Составление списка гомологичных белков, включающих паралоги

Для выполнения практикума были выбраны протеомы 7 бактерий отдела Pseudomonadota:

Протеомы выбранных бактерий были объединены в один файл с помощью следующей команды:

cat AROAE.fasta BORPE.fasta BURMA.fasta HAEIN.fasta NEIMA.fasta PASMU.fasta ROSDO.fasta > ~/term4/practice4/db.fasta

Файлы с протеомами были взяты из директории /P/y22/term4/Proteomes.

Затем была создана локальная база данных для дальнейшего запуска BLASTP:

makeblastdb -in db.fasta -dbtype prot

Далее на основе созданной базы данных был произведён поиск гомологов белка CLPX_ECOLI с порогом Е-value, равным 0,0001:

blastp -task blastp -query CLPX_ECOLI.fasta -db db.fasta -out blast_result.out -evalue 0.0001

Рис. 1. Список находок для CLPX_ECOLI из выдачи BLASTP (без заголовка выдачи и выравниваний).

Реконструкция и визуализация

Дерево было реконструировано с помощью программы FastME по модели p-distance.

дерево найденных гомологов в формате Newick

Рис. 2. Реконструкция дерева полученных гомологов с помощью программы FastME по модели p-distance.

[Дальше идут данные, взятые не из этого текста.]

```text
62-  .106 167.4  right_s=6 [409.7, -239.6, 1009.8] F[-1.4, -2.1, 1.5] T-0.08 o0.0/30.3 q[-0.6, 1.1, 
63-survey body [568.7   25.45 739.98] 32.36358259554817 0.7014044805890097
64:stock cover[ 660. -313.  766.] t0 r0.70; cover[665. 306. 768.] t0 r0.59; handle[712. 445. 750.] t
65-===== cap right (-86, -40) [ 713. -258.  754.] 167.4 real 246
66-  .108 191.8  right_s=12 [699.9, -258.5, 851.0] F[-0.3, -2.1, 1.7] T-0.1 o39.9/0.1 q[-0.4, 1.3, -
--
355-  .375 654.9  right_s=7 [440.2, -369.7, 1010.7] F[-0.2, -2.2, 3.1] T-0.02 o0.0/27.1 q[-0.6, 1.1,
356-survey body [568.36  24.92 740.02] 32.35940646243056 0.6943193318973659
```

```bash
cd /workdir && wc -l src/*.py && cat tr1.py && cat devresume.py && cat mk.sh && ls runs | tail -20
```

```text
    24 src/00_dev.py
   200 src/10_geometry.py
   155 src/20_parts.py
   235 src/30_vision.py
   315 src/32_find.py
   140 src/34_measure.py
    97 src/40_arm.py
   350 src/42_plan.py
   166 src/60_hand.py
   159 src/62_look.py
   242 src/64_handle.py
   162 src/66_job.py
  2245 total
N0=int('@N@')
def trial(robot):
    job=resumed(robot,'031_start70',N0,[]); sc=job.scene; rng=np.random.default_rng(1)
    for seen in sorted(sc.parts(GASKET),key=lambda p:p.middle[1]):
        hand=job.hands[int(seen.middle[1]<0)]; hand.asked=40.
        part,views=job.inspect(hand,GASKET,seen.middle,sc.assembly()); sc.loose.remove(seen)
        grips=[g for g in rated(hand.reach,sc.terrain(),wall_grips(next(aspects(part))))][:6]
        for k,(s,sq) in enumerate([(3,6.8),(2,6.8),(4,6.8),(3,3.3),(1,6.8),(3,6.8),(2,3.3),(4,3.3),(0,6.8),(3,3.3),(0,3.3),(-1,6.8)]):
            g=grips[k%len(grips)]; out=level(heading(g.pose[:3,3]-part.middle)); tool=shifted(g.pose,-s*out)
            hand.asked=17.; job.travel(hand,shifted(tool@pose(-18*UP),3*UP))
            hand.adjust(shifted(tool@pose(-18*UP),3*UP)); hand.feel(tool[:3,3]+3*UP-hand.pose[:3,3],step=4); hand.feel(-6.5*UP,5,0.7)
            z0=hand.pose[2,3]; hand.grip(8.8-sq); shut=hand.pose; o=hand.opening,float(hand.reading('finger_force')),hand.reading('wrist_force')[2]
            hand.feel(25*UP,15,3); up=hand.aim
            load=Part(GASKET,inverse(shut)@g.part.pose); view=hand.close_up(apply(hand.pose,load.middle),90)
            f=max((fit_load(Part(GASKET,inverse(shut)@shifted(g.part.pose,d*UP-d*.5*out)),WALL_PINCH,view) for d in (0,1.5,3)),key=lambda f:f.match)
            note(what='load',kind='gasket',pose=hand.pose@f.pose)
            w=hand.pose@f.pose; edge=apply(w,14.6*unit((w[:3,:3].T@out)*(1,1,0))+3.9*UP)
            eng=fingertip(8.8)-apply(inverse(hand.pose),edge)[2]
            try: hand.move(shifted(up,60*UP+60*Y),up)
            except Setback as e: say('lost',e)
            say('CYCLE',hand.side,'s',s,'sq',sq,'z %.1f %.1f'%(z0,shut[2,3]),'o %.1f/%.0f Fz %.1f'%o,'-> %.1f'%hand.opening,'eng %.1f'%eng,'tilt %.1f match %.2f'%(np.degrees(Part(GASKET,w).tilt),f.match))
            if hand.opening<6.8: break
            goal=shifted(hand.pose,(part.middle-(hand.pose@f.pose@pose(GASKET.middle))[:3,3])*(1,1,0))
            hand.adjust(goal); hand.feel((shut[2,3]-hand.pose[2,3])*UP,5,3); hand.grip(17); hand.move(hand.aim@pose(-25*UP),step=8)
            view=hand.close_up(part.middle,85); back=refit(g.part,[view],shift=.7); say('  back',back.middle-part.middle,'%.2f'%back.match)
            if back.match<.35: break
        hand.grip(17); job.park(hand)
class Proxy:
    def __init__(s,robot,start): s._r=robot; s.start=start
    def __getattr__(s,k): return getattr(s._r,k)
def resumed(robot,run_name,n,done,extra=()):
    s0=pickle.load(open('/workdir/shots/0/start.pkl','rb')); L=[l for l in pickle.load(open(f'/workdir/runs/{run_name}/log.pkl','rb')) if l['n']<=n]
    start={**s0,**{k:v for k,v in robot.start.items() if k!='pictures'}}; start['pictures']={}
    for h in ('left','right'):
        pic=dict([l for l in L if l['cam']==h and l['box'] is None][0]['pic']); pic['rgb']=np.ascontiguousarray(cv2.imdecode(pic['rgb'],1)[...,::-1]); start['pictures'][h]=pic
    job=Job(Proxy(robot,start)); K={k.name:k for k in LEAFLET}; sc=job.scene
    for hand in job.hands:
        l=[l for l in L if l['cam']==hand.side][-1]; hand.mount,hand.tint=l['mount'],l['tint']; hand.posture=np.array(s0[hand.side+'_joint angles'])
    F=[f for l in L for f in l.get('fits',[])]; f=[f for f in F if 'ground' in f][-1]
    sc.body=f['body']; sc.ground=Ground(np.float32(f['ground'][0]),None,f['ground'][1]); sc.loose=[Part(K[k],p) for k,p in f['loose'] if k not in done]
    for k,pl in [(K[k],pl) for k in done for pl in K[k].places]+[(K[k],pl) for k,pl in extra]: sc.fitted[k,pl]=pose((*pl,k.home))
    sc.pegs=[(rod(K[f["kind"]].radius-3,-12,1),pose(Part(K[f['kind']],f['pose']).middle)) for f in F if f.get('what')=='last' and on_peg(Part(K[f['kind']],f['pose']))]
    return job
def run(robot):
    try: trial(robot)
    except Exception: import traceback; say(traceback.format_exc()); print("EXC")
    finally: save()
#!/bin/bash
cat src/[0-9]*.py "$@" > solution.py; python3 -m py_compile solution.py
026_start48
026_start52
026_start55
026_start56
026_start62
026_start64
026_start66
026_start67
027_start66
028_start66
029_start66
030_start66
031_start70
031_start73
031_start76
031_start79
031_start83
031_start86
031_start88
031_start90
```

Цветом обозначены разные ортологические группы на дереве.

Ортологи: CLPX_PASMU и CLPX_HAEIN; CLPX_BORPE и CLPX_BURMA; HSLU_PASMU и HSLU_HAEIN; HSLU_AROAE и HSLU_BORPE.

Паралоги: CLPX_HAEIN и HSLU_HAEIN; CLPX_ROSDO и HSLU_ROSDO; CLPX_BURMA и HSLU_BURMA.

Рис. 3. Реконструкция дерева найденных гомологов со схлопнутыми ортологическими группами.

В ортологической группе (CLPX), выделенной голубым цветом, присутствует последовательность каждой из 7 выбранных бактерий, а в ортологической группе (HSLU), отмеченной розовым, присутствует только 6 последовательностей (нет последовательности NEIMA).

Если сравнивать реконструкции ортологических групп с филогенией бактерий (смотри Рис. 3. ниже), то клада ортологов HSLU соотвествует филогении бактерий, а в кладе CLPX последовательность CLPX_ROSDO, а не CLPX_NEIMA, должна являться внешней группой по отношению ко всей рассматриваемой кладе, то есть в данной кладе ортологов CLPX_NEIMA и CLPX_ROSDO надо поменять местами. Ещё, судя по филогении бактерий, клада (CLPX_BORPE, (CLPX_AROAE, CLPX_BURMA)) дожна выглядеть следующим образом (CLPX_AROAE, (CLPX_BORPE, CLPX_BURMA)).

Рис. 4. Филогения выбранных бактерий.